The past decade has also seen China turning away from the United States and European Union as partners on innovation and opting to look inward instead. Venture capital once again offers an example: When Xi first took power in 2012, Chinese companies represented 65 percent of investors in venture funding rounds for other Chinese companies. In 2021, the most recent year with complete data, they represented 82 percent of total investors. This trend will likely continue with Xi emphasizing the importance of greater “self-reliance and strength in science and technology” during the party congress. This is not without risk: Weakening foreign investment in China could diminish the country’s innovative potential by squeezing funds and reducing opportunities for international collaboration.
Despite China’s progress in R&D spending, the country still lags behind the open-market economy average in measures of innovation quality. For example, in 2021 the payments China received for foreign use of its intellectual property only reached around one-seventh the average amount that an open-market economy receives when adjusted for GDP; that implies that Chinese intellectual property remains unattractive relative to that in other leading economies. China’s commercial aviation sector shows how China’s R&D spending doesn’t line up with the quality of its output: The sector has swallowed extensive amounts of capital and resources over the past twenty years with little to show for it.
A statist shift
China’s reform progress during Xi’s first two terms in other economic areas tracked by China Pathfinder has been lackluster.
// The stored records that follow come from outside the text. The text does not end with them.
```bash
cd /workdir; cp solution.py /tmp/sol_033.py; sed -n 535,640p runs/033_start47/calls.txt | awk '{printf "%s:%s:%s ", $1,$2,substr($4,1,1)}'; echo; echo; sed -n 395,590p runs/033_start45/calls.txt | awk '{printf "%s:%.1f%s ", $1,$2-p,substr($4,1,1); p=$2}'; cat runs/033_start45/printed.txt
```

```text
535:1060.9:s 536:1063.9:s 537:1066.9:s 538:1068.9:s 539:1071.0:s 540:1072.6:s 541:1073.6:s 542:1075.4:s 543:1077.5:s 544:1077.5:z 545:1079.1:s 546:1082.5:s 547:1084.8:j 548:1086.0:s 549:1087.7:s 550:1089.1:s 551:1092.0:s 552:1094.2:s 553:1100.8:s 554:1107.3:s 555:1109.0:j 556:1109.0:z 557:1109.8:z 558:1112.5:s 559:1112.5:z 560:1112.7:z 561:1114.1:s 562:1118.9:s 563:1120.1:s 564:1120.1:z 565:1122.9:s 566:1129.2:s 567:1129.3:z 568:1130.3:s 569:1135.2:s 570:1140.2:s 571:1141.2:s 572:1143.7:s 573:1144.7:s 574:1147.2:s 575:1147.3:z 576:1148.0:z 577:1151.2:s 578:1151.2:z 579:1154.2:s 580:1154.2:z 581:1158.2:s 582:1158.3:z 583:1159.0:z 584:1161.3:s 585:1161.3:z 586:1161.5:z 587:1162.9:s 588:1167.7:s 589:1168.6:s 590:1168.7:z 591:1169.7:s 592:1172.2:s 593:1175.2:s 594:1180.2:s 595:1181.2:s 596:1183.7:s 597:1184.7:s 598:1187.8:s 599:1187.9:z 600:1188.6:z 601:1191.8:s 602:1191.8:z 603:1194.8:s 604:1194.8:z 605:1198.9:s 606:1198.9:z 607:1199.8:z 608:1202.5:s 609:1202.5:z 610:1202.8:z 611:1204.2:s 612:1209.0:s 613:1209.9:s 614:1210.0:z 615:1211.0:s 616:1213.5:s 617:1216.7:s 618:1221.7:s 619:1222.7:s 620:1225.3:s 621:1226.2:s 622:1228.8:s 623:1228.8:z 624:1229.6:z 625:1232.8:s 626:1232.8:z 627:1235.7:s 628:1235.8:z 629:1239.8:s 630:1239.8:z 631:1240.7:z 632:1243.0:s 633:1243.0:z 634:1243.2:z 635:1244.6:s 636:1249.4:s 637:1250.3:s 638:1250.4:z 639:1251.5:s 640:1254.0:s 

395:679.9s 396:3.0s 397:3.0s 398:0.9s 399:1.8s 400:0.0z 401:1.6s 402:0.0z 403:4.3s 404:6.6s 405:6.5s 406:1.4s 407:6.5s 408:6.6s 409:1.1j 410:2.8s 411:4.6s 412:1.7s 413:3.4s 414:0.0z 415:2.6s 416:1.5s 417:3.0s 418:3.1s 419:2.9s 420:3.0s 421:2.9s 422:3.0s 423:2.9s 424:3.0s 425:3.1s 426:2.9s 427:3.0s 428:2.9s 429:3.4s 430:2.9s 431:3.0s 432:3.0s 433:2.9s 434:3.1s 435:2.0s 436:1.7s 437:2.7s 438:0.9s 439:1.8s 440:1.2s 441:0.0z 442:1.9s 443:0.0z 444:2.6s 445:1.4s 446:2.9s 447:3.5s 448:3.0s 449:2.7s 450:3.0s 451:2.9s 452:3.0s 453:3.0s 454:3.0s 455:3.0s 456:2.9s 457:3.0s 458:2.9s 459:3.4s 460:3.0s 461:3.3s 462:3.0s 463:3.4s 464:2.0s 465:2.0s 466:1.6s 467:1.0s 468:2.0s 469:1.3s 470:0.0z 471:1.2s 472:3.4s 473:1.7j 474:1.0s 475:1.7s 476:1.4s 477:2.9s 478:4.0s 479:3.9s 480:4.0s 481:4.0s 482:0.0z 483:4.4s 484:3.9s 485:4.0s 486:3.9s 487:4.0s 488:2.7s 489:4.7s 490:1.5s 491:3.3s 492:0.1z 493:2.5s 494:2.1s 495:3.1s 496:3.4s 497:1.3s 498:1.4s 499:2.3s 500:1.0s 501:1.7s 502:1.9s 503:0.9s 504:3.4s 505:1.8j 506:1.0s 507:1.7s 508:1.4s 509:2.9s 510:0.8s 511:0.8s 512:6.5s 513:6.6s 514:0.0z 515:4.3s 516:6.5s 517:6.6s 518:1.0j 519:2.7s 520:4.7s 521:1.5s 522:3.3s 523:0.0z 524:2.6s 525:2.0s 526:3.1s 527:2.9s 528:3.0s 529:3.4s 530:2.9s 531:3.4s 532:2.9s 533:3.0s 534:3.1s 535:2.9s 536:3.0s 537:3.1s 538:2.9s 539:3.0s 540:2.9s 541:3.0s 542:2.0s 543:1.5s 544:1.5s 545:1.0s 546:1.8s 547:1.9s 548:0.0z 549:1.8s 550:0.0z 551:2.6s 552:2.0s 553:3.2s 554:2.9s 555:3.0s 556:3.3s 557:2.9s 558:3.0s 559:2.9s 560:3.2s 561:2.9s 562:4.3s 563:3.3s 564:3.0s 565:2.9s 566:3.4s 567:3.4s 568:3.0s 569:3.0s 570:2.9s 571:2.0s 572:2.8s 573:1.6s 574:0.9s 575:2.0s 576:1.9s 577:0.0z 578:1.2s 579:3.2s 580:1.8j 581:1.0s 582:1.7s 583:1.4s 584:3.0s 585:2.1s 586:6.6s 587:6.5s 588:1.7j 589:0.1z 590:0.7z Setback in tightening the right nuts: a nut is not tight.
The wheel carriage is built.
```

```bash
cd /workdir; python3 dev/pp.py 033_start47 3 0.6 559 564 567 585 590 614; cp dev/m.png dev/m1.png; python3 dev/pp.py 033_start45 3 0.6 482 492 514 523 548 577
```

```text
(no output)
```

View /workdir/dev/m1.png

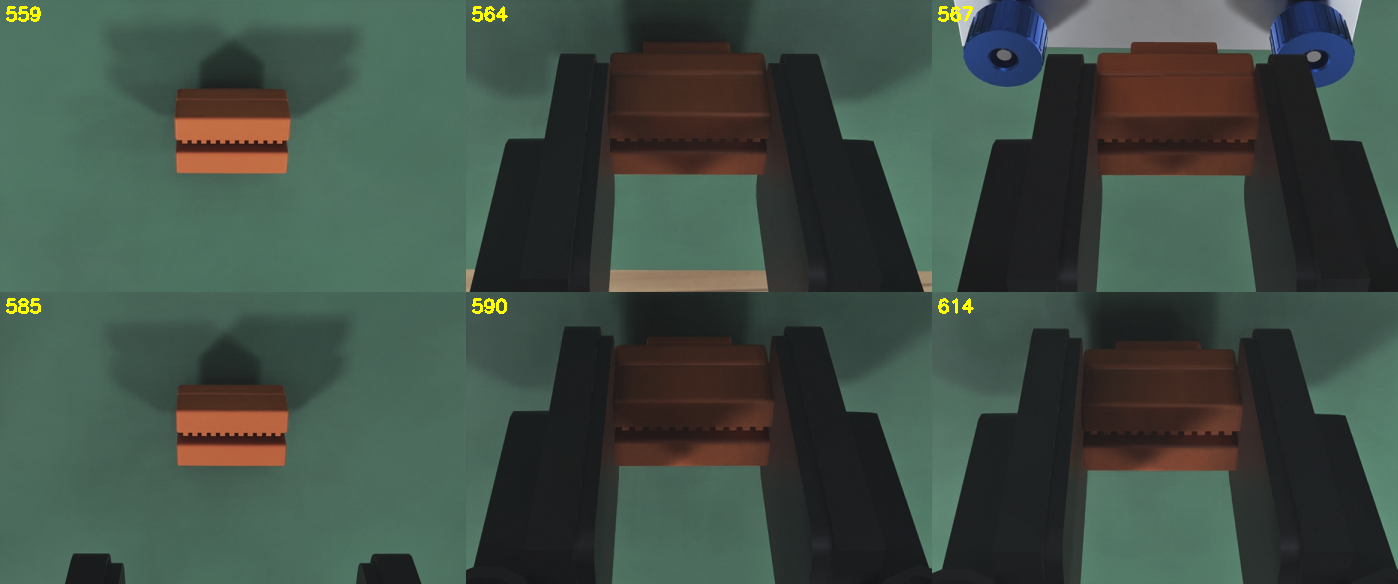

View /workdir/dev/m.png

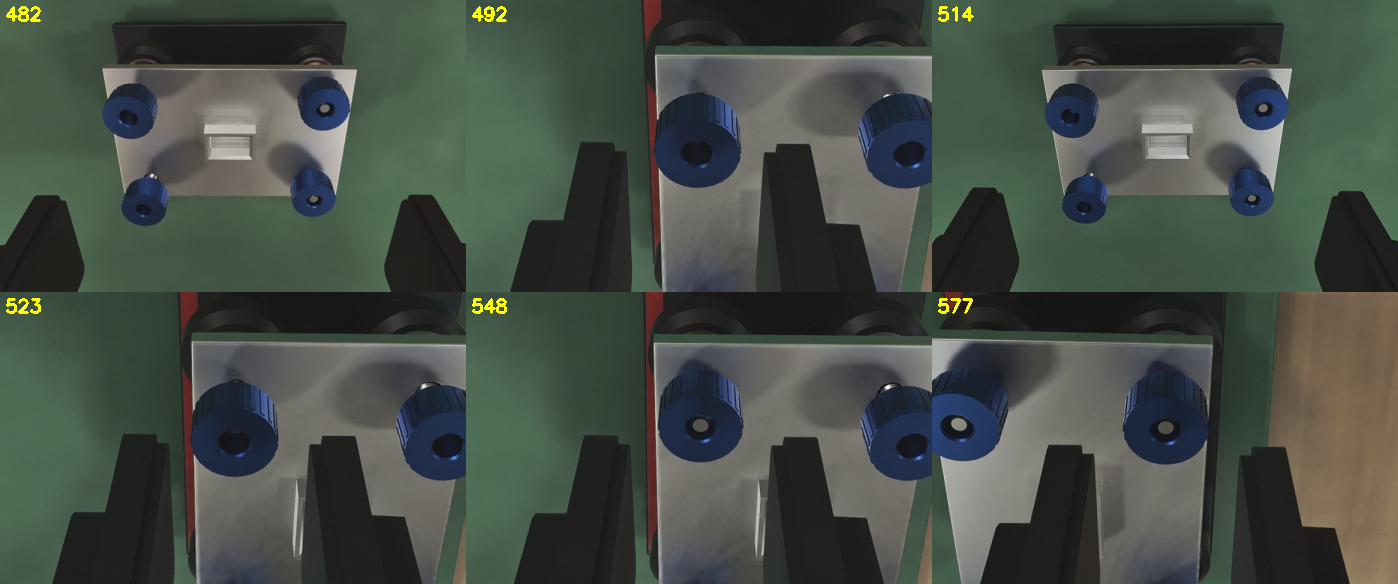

Furthermore, China’s progress toward market economy norms slowed in most areas, including innovation, in 2021. Beijing’s reforms to develop its financial system and boost market competitiveness have stagnated, and its openness to both portfolio and direct investment has decreased since 2020. The Twentieth Party Congress showed no signs of bucking this trend, especially since for the first time since 1989, the Politburo Standing Committee is entirely composed of loyalists to the party leader. This will have dangerous consequences for China’s long-term growth rate.
China’s market reforms should not be seen as concessions to the West. Rather, they are the bedrock of China’s own economic growth prospects. There is a chance the damage done to China’s GDP growth prospects by its property sector collapse and its adherence to its zero-COVID policies will compel Beijing to return to the pro-growth reform path the CCP outlined in 2013 but largely abandoned during Xi’s second term. Unfortunately, the fear—and the more likely outcome—is that Beijing will instead fall back on statist solutions that have defined the economic direction of the end of Xi’s second term. This could mean a long-term GDP growth rate of around 2 to 3 percent, which is a far cry from the 5 percent analysts forecasted prior to the pandemic. The result: a Chinese economy five trillion dollars smaller than projected by the end of the decade, with somber implications for global growth.